Зато наблюдается нечто неожиданное. Вдруг по всей России появились старцы, к которым народ буквально валом повалил. И хотя этих старцев немало, нуждающихся в них несравненно больше. Люди готовы сутками ждать возможности хотя бы передать записку с вопросом, не говоря уж о трехминутном свидании. Причем вопросы самые разные, вплоть до хозяйственно-бытовых, с которыми прежде обращались не к духоносным старцам, а к обыкновенным старикам — своим или соседским.

…Вспоминается такая картина. Монастырь в русской глубинке, поздняя осень, дождь. Седовласый монах, до этого много лет живший на Афоне, идет по двору. Его осаждает людская толпа. Келейник пытается поскорее увести старца в тепло, потому что он недавно болел, а сейчас промочил ноги. Но тот останавливается возле женщины, опирающейся на костыль и, стоя прямо в луже, выслушивает ее горестные жалобы по поводу заболевшей козы. Келейник уже откровенно выказывает неудовольствие. Толпа тоже недовольна, что старца отвлекают по пустякам. А он все слушает и слушает, а она все жалуется и просит совета. Наконец вопрос лечения козы разрешен, и старец поднимается на крыльцо. Разгневанная толпа, видя, что он через мгновение исчезнет, готова наброситься с упреками на владелицу болящего животного: дескать, из-за тебя никто не успел подойти.

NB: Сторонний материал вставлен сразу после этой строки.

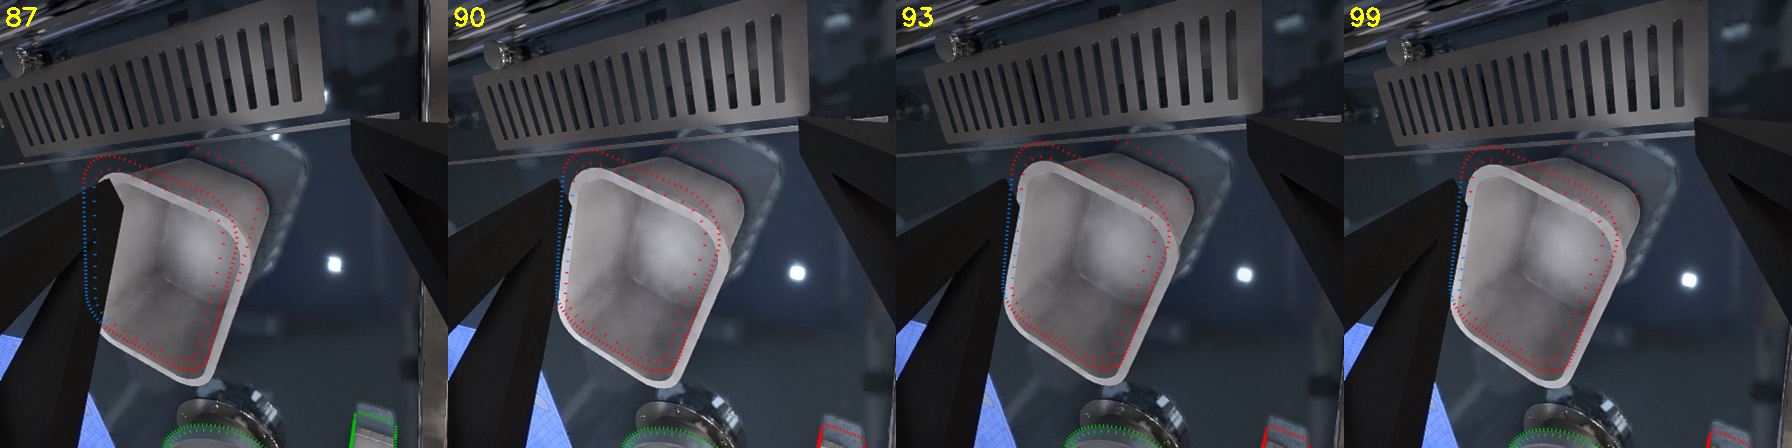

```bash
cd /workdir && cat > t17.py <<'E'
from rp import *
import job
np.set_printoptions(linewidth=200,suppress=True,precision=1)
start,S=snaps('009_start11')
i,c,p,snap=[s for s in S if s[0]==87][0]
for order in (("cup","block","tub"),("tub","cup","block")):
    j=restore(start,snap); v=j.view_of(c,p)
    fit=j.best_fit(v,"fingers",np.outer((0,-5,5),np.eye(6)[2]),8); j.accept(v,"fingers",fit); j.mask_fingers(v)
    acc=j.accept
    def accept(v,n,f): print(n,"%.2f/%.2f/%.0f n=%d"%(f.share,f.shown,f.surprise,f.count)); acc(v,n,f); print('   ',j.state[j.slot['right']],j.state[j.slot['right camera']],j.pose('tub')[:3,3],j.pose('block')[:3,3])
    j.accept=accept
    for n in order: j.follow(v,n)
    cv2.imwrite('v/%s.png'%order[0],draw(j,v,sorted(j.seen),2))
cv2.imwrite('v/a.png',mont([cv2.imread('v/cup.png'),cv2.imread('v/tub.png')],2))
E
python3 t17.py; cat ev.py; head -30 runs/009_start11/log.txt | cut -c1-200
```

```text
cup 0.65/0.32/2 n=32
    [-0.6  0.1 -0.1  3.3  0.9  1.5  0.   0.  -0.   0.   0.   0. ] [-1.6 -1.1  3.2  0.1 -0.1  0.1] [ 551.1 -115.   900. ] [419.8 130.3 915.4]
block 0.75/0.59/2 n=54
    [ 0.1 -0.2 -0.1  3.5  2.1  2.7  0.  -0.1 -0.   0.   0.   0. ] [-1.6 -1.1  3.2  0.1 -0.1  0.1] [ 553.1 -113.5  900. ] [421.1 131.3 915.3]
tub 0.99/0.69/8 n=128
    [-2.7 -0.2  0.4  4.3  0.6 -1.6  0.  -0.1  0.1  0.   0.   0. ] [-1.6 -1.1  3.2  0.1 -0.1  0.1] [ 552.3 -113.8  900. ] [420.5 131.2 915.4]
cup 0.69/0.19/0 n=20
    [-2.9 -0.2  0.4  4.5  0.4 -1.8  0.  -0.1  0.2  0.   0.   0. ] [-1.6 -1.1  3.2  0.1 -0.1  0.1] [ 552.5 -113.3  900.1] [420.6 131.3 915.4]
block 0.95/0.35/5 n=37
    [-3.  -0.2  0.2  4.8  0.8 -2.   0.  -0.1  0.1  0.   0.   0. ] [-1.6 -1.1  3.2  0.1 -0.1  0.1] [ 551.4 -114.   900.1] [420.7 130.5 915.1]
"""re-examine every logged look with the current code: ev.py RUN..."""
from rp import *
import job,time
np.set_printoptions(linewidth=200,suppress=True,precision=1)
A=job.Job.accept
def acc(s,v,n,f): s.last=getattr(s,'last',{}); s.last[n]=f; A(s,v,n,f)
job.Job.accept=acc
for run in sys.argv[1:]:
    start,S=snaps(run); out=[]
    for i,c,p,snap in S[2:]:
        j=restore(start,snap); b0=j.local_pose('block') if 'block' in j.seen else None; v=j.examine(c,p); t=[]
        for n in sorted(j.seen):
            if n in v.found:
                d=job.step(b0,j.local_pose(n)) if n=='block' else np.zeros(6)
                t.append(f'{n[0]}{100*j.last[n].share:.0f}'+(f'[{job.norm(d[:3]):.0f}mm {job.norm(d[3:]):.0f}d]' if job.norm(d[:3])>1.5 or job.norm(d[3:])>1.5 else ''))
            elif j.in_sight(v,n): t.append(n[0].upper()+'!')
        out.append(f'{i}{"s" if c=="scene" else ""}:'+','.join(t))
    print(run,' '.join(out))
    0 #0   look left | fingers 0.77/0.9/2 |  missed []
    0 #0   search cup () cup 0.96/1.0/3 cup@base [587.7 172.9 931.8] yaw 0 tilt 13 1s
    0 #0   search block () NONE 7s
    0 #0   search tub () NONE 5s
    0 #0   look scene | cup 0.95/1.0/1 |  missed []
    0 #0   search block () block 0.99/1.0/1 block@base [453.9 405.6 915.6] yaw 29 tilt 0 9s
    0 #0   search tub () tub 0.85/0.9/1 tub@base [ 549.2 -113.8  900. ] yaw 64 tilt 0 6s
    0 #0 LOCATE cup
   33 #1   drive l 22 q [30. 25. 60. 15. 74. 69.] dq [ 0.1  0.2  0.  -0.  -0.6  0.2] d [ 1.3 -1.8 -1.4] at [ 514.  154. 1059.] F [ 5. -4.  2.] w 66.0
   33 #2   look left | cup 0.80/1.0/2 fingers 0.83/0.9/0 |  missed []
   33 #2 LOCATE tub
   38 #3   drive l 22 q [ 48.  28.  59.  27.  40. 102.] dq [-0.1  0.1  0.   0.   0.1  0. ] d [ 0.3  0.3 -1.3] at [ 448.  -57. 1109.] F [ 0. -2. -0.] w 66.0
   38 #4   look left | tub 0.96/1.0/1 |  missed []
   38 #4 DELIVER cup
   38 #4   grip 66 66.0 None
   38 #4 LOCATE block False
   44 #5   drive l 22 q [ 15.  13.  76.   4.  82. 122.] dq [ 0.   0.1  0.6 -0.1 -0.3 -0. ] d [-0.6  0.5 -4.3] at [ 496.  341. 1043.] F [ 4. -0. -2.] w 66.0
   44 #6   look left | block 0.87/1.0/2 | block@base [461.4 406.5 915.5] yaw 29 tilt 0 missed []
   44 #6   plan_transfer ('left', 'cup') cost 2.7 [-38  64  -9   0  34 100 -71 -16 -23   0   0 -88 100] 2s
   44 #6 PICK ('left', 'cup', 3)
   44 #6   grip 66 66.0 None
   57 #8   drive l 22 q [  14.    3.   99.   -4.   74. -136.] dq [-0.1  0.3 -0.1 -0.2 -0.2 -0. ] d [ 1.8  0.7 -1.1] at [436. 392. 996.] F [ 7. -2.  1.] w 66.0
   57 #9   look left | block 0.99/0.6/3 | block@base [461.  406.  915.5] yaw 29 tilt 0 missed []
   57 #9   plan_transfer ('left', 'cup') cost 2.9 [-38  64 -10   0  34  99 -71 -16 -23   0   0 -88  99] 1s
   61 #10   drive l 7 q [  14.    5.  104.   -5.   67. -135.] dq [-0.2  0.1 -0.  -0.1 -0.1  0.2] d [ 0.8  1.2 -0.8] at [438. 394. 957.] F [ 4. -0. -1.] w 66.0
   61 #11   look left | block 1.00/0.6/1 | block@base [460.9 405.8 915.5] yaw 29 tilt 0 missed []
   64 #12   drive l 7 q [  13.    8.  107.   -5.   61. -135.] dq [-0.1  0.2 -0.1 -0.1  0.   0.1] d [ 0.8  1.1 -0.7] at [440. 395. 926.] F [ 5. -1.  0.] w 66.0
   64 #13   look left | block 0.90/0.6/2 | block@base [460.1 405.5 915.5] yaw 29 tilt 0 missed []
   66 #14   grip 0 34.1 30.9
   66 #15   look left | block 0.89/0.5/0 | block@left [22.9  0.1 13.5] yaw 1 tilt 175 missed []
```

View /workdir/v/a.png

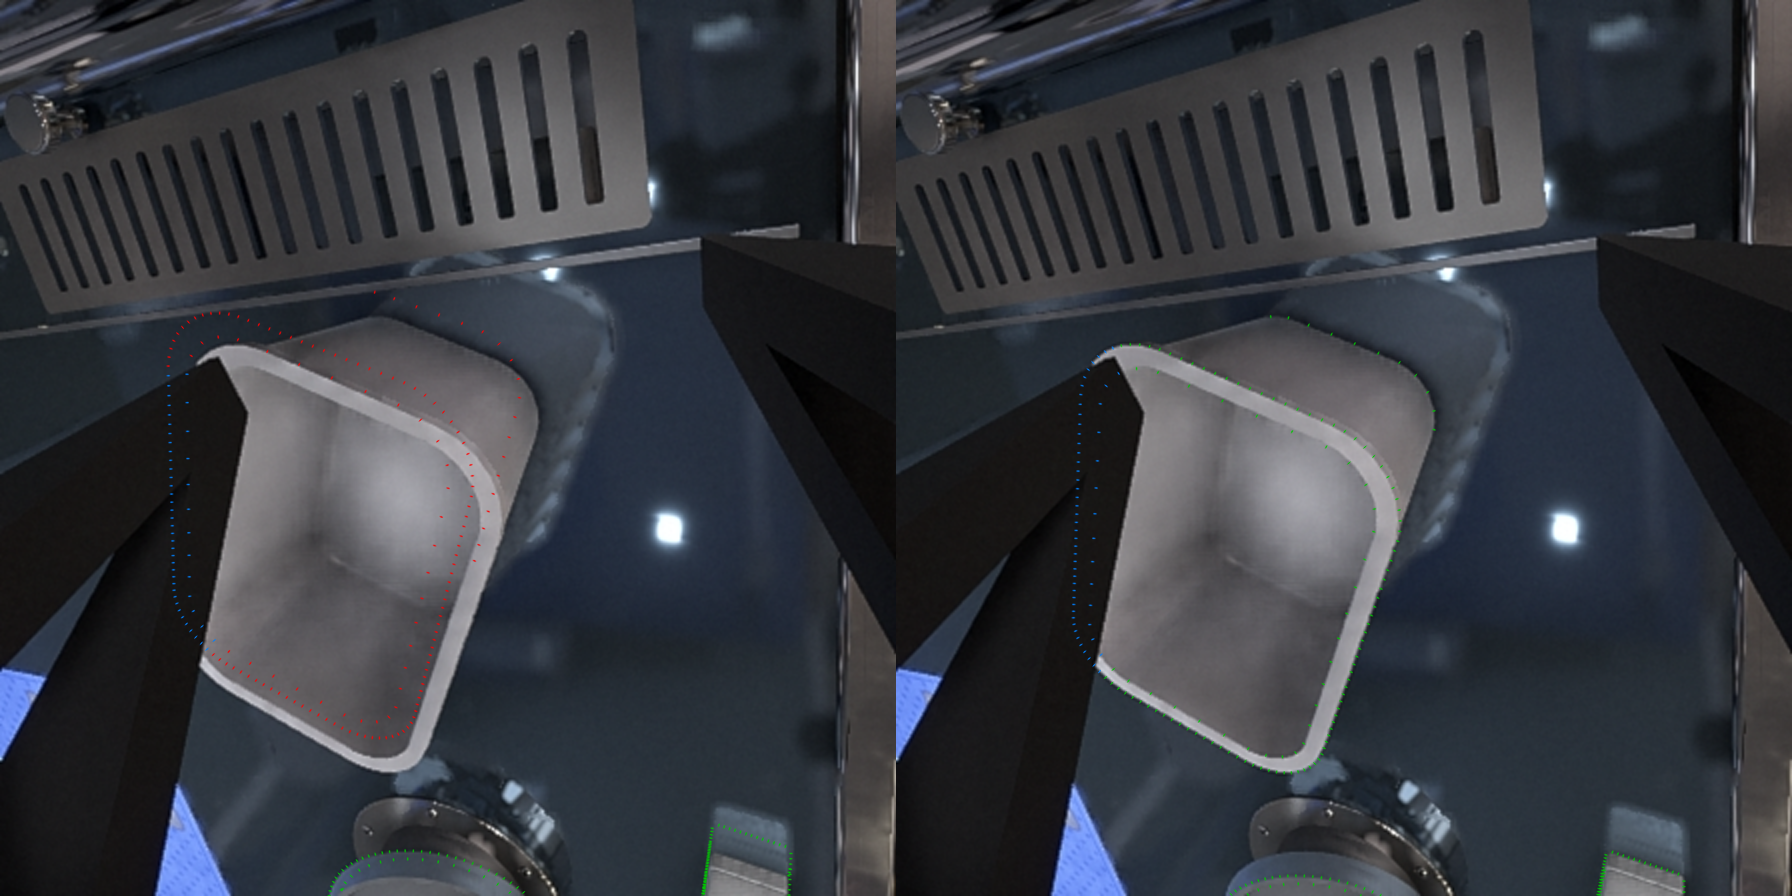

Но старец оборачивается и говорит: "Не серчайте. Для нее коза — это все: и кормилица, и дитя малое. А посоветоваться не с кем. Кончились советчики. Один телевизор остался. Но он про козу не разумеет".

Конечно, может, и правы те, кто утверждает, что подлинное старчество — это редчайший дар, столь же редкий, как дар поэтический. Мы об этом судить не беремся. Господь рассудит, кто подлинный, а кто не подлинный старец.

Психология bookap

Но даже если все правда, как правда и то, что в народном поклонении старцам много магизма, попытки развенчать это, на наш взгляд, опрометчивы. По крайней мере, в сегодняшнем историческом контексте. Ведь традиционная роль старости под натиском глобализма сокрушена. И старцы сейчас борются — помните песню? — "за себя и за того парня" (в нашем контексте — деда). В человеческом организме тоже, если какой-то орган поражен, включаются компенсаторные механизмы и другой орган может частично взять на себя функцию вышедшего из строя. (Так, у слепого обостряется осязание, он как бы видит руками.)

Стоит ли добивать тяжело больной социальный организм, нападая на "белые платочки" и высмеивая тягу народа к старцам? Может, лучше попробовать восстановить разрушенные функции? В данном случае — вернуть старость на ее законное место. Тогда, глядишь, про козу будут спрашивать у "простых" стариков, а у старца, как и положено, про спасение души.